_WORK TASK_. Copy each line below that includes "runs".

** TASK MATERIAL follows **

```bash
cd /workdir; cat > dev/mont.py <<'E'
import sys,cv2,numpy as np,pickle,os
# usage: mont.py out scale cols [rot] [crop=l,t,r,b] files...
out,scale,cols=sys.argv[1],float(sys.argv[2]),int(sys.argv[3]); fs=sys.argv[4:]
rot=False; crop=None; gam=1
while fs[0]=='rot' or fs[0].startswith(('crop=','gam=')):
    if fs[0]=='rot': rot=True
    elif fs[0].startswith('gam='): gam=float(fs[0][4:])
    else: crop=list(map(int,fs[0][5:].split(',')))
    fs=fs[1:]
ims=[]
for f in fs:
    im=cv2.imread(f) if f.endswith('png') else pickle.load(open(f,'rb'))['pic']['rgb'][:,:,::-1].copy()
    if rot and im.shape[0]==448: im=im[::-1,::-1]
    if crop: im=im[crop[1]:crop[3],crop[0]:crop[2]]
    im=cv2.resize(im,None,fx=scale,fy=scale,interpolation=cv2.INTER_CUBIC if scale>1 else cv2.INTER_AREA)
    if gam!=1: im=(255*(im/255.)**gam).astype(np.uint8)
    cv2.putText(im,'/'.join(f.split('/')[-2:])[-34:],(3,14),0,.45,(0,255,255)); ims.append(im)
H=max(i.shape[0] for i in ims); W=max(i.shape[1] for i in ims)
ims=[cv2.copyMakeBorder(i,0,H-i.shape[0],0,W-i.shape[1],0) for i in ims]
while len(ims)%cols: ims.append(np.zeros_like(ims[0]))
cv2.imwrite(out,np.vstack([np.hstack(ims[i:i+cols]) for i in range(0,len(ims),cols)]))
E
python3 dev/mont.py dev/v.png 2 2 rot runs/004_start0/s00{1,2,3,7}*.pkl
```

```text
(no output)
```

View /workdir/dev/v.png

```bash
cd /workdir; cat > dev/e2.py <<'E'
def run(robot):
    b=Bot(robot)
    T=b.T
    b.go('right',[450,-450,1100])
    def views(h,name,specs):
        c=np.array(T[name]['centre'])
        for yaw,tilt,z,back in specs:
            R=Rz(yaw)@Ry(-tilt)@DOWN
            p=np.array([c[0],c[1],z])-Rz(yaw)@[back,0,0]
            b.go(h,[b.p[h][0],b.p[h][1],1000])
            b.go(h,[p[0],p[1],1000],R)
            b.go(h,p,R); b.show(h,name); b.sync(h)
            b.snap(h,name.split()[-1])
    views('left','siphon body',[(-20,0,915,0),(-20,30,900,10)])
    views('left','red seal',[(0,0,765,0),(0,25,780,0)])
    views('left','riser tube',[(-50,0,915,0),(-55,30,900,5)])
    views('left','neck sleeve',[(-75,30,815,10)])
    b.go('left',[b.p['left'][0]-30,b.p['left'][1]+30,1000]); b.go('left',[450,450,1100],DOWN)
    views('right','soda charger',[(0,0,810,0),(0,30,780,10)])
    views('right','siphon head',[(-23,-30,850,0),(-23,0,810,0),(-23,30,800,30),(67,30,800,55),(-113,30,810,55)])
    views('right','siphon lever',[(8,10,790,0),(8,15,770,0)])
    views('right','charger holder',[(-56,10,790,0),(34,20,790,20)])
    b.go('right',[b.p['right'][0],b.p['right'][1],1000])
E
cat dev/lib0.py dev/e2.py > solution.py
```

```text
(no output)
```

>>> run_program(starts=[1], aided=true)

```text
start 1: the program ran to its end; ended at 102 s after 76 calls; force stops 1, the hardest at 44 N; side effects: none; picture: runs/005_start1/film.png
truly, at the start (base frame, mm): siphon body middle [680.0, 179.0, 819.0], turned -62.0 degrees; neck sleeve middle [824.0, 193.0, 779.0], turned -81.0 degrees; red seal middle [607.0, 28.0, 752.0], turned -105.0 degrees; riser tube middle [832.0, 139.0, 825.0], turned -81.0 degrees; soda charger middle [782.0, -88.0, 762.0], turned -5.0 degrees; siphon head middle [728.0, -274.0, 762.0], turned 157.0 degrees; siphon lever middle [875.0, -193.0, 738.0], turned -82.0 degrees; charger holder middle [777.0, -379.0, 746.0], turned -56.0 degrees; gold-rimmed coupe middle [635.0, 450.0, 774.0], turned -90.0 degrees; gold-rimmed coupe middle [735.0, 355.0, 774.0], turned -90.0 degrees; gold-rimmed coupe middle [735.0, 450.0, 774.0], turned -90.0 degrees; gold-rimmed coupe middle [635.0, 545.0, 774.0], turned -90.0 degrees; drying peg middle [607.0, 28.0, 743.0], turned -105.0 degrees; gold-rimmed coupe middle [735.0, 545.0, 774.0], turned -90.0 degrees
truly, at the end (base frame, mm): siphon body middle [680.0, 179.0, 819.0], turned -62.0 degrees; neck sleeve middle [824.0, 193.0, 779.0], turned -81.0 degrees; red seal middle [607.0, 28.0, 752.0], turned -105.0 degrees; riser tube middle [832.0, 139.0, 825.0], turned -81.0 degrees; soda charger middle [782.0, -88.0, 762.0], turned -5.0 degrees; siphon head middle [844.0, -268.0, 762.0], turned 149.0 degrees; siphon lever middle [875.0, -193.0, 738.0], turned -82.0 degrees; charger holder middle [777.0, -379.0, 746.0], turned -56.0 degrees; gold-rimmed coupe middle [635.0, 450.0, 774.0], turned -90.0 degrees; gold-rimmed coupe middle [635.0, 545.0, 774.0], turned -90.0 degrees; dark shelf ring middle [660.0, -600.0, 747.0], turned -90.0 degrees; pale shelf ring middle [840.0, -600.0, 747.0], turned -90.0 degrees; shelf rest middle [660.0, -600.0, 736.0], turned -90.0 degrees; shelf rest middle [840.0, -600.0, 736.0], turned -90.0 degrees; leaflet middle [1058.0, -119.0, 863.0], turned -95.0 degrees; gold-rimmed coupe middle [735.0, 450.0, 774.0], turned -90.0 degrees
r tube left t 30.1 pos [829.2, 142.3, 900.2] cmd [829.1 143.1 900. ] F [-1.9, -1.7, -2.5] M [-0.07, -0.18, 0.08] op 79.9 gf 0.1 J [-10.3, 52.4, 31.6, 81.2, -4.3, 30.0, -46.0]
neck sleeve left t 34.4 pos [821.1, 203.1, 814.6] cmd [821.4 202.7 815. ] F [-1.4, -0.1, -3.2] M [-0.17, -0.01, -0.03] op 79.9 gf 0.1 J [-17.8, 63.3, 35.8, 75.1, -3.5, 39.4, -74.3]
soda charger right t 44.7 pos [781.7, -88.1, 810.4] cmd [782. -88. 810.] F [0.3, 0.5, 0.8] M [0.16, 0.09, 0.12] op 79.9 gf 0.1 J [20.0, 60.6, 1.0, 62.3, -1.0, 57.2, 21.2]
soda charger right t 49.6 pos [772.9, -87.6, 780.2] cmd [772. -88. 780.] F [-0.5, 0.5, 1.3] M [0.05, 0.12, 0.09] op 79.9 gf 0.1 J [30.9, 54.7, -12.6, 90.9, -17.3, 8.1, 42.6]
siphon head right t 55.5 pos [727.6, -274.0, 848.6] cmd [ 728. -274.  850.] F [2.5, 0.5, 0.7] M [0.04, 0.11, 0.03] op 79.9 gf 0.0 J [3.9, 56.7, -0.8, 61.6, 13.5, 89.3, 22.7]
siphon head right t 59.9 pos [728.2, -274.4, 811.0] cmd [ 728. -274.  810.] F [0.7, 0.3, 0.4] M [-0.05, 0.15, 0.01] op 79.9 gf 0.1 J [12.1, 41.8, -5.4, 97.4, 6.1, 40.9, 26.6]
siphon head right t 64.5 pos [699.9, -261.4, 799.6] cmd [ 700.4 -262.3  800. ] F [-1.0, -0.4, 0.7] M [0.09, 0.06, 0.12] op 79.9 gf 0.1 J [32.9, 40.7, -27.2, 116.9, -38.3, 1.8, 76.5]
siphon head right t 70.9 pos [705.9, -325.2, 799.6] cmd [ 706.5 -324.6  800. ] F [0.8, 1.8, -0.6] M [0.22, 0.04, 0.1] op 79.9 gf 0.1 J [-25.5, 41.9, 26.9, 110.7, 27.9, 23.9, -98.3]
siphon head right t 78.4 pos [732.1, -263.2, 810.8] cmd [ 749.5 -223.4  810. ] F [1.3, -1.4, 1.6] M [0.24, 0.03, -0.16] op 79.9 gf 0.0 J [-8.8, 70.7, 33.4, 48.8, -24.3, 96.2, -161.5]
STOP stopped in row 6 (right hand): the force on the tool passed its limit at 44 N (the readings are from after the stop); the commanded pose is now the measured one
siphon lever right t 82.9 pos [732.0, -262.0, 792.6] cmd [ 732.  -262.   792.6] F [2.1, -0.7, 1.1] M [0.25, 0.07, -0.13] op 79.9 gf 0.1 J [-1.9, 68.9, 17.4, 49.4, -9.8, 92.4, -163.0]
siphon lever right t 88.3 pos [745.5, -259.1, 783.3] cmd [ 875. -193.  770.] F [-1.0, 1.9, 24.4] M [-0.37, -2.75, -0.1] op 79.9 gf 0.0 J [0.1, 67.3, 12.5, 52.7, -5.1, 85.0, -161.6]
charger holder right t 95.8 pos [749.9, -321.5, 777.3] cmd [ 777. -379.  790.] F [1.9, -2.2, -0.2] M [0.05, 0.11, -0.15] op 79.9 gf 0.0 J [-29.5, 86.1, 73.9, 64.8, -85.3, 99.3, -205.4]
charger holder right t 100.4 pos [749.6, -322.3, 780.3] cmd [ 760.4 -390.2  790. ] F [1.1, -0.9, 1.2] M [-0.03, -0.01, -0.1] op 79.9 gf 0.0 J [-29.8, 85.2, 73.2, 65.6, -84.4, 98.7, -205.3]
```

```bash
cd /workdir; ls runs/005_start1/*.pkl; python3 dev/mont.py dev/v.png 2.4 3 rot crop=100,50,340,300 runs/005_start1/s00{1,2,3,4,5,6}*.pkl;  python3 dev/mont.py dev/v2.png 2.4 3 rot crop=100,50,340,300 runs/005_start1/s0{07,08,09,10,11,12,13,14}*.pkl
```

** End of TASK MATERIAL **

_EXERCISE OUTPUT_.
python3 dev/mont.py dev/v.png 2 2 rot runs/004_start0/s00{1,2,3,7}*.pkl
start 1: the program ran to its end; ended at 102 s after 76 calls; force stops 1, the hardest at 44 N; side effects: none; picture: runs/005_start1/film.png
cd /workdir; ls runs/005_start1/*.pkl; python3 dev/mont.py dev/v.png 2.4 3 rot crop=100,50,340,300 runs/005_start1/s00{1,2,3,4,5,6}*.pkl;  python3 dev/mont.py dev/v2.png 2.4 3 rot crop=100,50,340,300 runs/005_start1/s0{07,08,09,10,11,12,13,14}*.pkl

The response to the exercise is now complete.